Fine David, Warner Lee, Salomon Sarah, Johnson David M
Cardea Services, Seattle, Washington.
Division of Reproductive Health, Centers for Disease Control and Prevention (CDC), Atlanta, Georgia.
J Adolesc Health. 2017 Jul;61(1):32-39. doi: 10.1016/j.jadohealth.2017.03.011. Epub 2017 May 17.
We assessed the impact of staff, clinic, and community interventions on male and female family planning client visit volume and sexually transmitted infection testing at a multisite community-based health care agency.
Staff training, clinic environmental changes, in-reach/outreach, and efficiency assessments were implemented in two Family Health Center (San Diego, CA) family planning clinics during 2010-2012; five Family Health Center family planning programs were identified as comparison clinics. Client visit records were compared between preintervention (2007-2009) and postintervention (2010-2012) for both sets of clinics.

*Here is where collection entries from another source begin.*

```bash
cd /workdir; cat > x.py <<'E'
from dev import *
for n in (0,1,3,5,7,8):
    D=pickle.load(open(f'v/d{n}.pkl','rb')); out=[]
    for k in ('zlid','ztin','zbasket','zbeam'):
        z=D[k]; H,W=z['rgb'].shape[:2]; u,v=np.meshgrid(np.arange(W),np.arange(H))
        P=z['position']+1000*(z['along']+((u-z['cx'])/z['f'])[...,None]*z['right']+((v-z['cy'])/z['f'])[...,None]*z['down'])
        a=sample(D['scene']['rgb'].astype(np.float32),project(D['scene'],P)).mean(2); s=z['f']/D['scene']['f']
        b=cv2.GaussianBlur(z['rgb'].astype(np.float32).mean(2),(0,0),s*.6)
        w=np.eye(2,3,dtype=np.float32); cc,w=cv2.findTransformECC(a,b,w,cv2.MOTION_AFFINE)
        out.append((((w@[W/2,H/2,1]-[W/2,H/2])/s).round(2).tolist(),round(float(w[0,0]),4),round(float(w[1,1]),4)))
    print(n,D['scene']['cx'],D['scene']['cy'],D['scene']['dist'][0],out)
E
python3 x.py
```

Of 7,826 male client visits during the time before intervention, most were for clients who were aged <30 years (50%), Hispanic (64%), and uninsured (81%). From preintervention to postintervention, intervention clinics significantly increased the number of male visits (4,004 to 8,385; Δ = +109%); for comparison clinics, male visits increased modestly (3,822 to 4,500; Δ = +18%). The proportion of male clinic visits where chlamydia testing was performed increased in intervention clinics (35% to 42%; p < .001) but decreased in comparison clinics (37% to 33%; p < .001). Subgroup analyses conducted among adolescent and young adult males yielded similar findings for male client volume and chlamydia testing. The number of female visits declined nearly 40% in both comparison (21,800 to 13,202; -39%) and intervention clinics (30,830 to 19,971; -35%) between preintervention and postintervention periods.
Multilevel interventions designed to increase male client volume and sexually transmitted infection testing services in family planning clinics succeeded without affecting female client volume or services.
我们评估了在一个多地点社区医疗保健机构中,员工、诊所及社区干预措施对计划生育男性和女性客户就诊量以及性传播感染检测的影响。
2010 - 2012年期间,在两家家庭健康中心(加利福尼亚州圣地亚哥)的计划生育诊所实施了员工培训、诊所环境改善、内展/外展及效率评估;另外五家家庭健康中心的计划生育项目被确定为对照诊所。对两组诊所干预前(2007 - 2009年)和干预后(2010 - 2012年)的客户就诊记录进行比较。
在干预前的时间段内,7826名男性客户就诊,其中大多数年龄小于30岁(50%)、为西班牙裔(64%)且未参保(81%)。从干预前到干预后,干预诊所的男性就诊人数显著增加(从4004人次增至8385人次;变化量= +109%);对照诊所的男性就诊人数略有增加(从3822人次增至4500人次;变化量= +18%)。干预诊所中进行衣原体检测的男性就诊比例有所增加(从35%增至42%;p < 0.001),而对照诊所中这一比例则有所下降(从37%降至33%;p < 0.001)。在青少年和青年男性中进行的亚组分析,在男性客户量和衣原体检测方面得出了类似结果。在干预前和干预后期间,对照诊所(从21800人次降至13202人次;-39%)和干预诊所(从30830人次降至19971人次;-35%)的女性就诊人数均下降了近40%。
旨在增加计划生育诊所男性客户量和性传播感染检测服务的多层次干预措施取得了成功,且未影响女性客户量或服务。